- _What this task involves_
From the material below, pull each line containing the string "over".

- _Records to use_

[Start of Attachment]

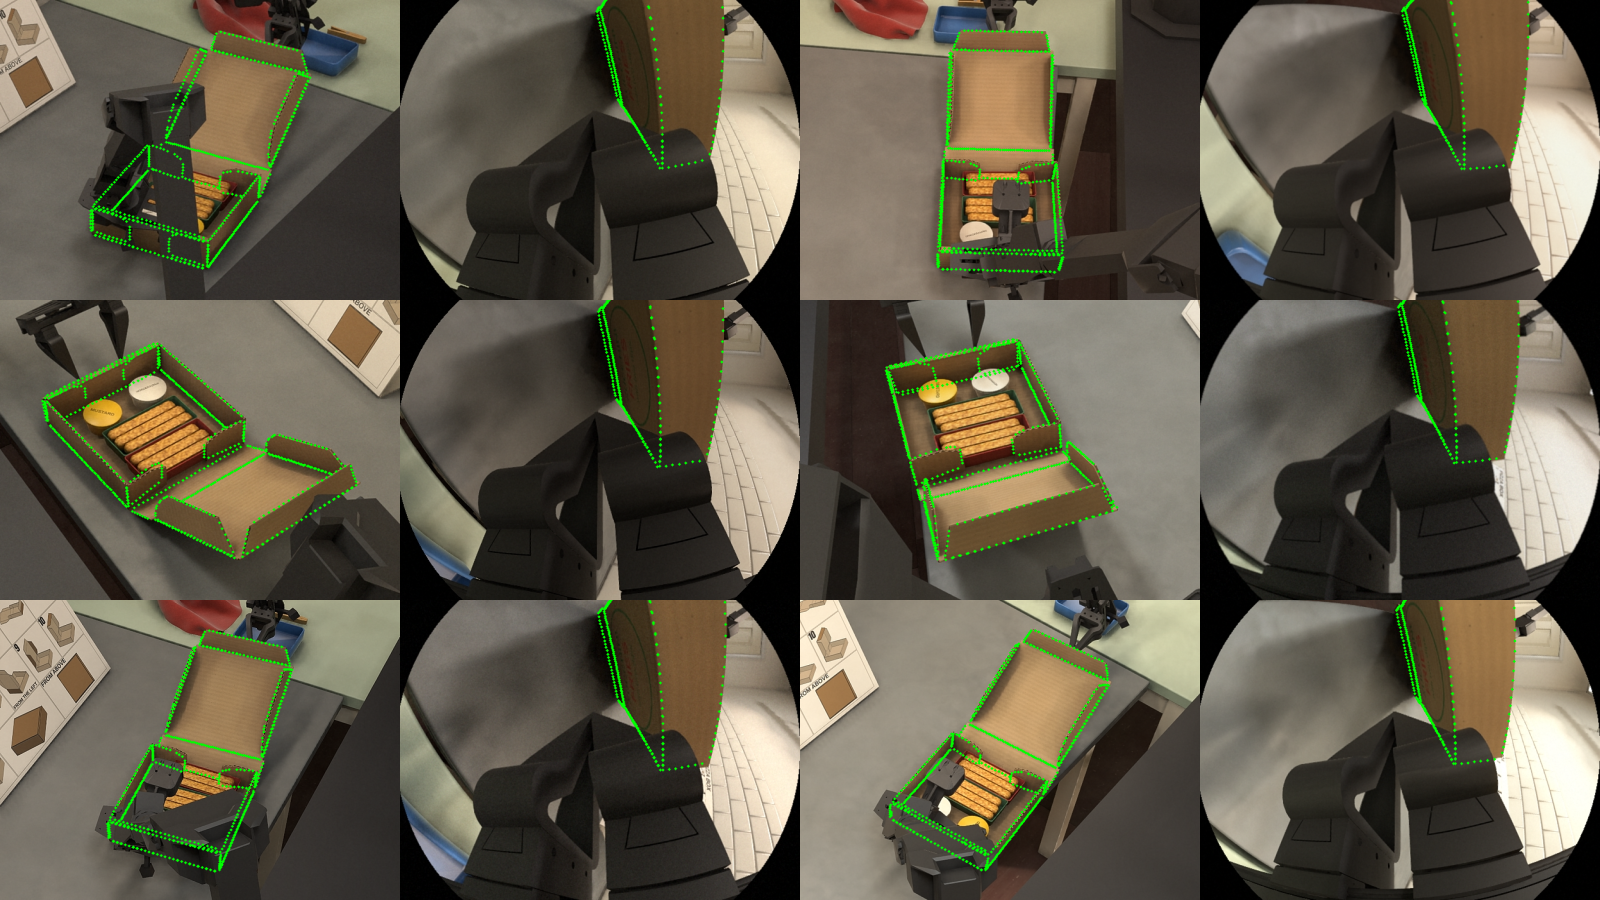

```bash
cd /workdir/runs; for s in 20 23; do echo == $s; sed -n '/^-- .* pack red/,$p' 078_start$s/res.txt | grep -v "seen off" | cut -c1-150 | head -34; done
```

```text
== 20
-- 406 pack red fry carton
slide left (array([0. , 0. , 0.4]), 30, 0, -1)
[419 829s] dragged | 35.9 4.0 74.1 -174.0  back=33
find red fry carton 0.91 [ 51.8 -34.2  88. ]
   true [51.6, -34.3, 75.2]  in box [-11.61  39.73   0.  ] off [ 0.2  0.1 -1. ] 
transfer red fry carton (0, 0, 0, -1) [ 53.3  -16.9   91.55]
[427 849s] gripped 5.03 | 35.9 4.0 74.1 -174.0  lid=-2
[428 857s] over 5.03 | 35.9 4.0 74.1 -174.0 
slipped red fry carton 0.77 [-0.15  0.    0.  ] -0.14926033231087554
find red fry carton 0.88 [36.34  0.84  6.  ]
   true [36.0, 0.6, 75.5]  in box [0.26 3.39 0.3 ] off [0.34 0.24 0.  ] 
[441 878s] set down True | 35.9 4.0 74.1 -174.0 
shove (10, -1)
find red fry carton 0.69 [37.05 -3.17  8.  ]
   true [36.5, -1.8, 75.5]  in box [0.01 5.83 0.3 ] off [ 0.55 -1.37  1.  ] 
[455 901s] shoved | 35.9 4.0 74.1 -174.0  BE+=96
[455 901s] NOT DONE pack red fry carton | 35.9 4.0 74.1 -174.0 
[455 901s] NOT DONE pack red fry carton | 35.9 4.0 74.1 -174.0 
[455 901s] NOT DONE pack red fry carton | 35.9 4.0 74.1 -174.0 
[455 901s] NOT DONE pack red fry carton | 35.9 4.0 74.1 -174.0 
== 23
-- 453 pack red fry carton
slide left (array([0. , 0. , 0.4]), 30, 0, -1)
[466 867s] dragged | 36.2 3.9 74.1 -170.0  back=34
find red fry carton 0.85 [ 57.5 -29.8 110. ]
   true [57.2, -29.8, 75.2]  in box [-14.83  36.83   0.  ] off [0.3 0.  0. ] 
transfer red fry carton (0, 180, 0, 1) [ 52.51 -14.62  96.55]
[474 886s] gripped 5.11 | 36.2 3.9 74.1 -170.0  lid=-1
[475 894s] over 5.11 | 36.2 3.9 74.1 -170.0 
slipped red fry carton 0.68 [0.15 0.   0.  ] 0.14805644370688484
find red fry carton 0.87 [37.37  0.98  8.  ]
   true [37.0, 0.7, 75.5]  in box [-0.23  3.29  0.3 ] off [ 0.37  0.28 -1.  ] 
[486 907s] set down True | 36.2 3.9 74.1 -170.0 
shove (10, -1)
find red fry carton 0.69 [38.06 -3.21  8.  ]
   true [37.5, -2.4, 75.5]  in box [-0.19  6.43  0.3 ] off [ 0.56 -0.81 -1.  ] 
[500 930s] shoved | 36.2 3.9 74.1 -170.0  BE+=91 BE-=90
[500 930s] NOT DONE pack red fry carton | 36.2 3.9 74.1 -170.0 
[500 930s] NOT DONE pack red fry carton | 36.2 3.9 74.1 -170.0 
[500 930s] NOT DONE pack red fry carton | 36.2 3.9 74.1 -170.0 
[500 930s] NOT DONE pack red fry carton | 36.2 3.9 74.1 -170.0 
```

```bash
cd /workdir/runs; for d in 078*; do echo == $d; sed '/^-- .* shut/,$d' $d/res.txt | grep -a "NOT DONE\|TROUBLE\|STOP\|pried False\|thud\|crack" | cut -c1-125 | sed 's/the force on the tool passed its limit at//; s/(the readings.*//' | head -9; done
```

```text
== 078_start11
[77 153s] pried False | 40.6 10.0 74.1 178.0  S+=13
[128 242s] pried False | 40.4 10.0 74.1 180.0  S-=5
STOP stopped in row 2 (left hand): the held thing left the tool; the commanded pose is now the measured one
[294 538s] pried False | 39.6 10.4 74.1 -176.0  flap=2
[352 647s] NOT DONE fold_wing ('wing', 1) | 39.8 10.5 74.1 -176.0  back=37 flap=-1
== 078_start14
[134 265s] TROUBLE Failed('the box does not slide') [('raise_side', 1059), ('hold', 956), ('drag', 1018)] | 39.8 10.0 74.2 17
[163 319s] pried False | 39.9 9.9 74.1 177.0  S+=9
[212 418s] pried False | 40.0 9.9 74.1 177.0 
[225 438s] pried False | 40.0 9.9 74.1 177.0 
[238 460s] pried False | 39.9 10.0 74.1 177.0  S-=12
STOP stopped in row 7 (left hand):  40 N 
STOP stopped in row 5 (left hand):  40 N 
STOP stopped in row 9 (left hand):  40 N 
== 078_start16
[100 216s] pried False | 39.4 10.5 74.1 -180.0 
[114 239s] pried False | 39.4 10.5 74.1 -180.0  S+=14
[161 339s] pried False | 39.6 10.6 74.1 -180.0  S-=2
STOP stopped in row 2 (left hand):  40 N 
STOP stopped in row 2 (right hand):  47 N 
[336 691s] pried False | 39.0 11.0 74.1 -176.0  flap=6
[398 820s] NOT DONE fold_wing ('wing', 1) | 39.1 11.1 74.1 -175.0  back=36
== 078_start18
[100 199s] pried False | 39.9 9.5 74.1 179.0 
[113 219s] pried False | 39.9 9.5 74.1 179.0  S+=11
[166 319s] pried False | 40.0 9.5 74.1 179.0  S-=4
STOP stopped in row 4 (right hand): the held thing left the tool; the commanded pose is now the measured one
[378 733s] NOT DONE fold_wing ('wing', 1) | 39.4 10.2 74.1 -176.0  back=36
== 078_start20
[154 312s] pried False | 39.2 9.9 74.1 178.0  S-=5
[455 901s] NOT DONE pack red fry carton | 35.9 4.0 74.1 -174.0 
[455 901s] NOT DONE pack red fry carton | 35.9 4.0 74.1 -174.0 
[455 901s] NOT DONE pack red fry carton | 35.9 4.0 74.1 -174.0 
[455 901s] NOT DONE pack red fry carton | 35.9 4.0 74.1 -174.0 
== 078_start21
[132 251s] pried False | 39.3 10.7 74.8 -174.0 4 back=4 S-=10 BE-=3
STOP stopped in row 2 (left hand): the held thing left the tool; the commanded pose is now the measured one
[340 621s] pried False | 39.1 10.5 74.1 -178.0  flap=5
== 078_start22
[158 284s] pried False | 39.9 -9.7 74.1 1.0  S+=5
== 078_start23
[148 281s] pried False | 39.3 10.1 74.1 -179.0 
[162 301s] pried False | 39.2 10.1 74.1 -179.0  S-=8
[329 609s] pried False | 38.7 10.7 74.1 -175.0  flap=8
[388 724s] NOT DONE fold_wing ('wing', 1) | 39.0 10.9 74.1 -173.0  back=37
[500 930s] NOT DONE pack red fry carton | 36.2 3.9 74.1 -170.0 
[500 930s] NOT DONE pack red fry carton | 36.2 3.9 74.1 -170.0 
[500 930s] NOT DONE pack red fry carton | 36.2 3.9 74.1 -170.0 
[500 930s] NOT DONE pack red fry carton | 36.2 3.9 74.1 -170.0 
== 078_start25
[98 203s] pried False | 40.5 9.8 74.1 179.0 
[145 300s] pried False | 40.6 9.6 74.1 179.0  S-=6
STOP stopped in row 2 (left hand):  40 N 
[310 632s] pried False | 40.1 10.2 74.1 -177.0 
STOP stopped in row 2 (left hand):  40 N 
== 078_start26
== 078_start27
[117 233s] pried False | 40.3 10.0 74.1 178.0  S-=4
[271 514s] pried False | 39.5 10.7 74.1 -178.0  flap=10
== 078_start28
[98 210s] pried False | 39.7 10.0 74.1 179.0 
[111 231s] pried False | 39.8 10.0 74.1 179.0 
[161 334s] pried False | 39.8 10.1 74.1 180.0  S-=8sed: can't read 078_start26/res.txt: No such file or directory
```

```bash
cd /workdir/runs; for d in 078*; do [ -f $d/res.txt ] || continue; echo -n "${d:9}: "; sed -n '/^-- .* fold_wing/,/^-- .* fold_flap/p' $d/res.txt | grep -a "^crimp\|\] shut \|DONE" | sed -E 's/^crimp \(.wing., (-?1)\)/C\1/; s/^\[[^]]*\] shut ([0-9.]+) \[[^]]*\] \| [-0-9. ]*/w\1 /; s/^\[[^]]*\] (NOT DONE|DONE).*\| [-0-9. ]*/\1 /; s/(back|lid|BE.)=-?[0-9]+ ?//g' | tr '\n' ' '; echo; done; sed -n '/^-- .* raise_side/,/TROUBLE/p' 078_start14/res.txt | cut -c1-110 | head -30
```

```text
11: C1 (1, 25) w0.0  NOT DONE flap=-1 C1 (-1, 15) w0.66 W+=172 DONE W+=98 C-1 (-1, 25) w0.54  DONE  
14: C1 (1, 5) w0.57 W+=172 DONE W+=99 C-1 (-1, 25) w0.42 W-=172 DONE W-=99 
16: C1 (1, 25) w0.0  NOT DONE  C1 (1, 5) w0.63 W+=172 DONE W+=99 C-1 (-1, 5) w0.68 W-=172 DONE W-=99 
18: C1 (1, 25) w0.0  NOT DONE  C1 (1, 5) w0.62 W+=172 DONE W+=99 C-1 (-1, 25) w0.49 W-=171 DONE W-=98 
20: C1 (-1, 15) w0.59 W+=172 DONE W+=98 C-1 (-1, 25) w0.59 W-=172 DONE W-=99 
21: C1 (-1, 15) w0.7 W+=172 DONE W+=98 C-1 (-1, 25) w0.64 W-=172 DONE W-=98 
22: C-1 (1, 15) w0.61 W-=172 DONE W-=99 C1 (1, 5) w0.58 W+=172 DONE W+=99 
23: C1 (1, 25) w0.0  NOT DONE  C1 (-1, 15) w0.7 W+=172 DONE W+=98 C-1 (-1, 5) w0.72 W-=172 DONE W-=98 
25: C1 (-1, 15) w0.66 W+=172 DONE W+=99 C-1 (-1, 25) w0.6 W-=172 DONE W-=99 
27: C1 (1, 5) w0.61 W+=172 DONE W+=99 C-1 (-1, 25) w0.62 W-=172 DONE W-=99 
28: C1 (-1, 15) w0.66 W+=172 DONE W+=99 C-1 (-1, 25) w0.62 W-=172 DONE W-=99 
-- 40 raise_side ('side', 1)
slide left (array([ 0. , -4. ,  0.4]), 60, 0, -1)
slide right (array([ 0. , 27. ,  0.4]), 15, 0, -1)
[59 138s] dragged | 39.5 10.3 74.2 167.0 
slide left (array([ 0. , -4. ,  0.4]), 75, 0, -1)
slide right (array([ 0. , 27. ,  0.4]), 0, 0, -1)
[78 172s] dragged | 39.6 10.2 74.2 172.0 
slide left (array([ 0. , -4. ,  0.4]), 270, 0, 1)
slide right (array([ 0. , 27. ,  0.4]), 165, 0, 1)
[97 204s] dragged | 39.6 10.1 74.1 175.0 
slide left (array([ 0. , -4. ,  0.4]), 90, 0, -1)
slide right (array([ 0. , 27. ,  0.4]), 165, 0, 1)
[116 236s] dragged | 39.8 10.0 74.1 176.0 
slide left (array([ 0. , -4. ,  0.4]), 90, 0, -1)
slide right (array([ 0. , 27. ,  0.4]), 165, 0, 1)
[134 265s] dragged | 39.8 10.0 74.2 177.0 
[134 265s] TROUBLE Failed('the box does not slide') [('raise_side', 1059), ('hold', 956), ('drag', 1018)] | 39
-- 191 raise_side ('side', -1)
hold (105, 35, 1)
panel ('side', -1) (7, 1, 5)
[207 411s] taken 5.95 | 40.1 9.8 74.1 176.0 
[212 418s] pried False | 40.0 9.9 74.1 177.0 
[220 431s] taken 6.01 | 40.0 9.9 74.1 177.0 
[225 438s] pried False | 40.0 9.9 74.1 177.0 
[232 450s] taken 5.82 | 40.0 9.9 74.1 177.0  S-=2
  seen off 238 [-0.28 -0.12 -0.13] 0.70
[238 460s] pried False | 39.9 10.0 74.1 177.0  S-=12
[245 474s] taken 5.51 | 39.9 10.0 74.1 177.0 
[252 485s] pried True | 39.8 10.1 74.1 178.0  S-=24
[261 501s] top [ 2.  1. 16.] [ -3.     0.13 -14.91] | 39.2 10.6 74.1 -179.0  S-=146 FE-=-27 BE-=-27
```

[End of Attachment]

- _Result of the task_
[428 857s] over 5.03 | 35.9 4.0 74.1 -174.0 
[475 894s] over 5.11 | 36.2 3.9 74.1 -170.0 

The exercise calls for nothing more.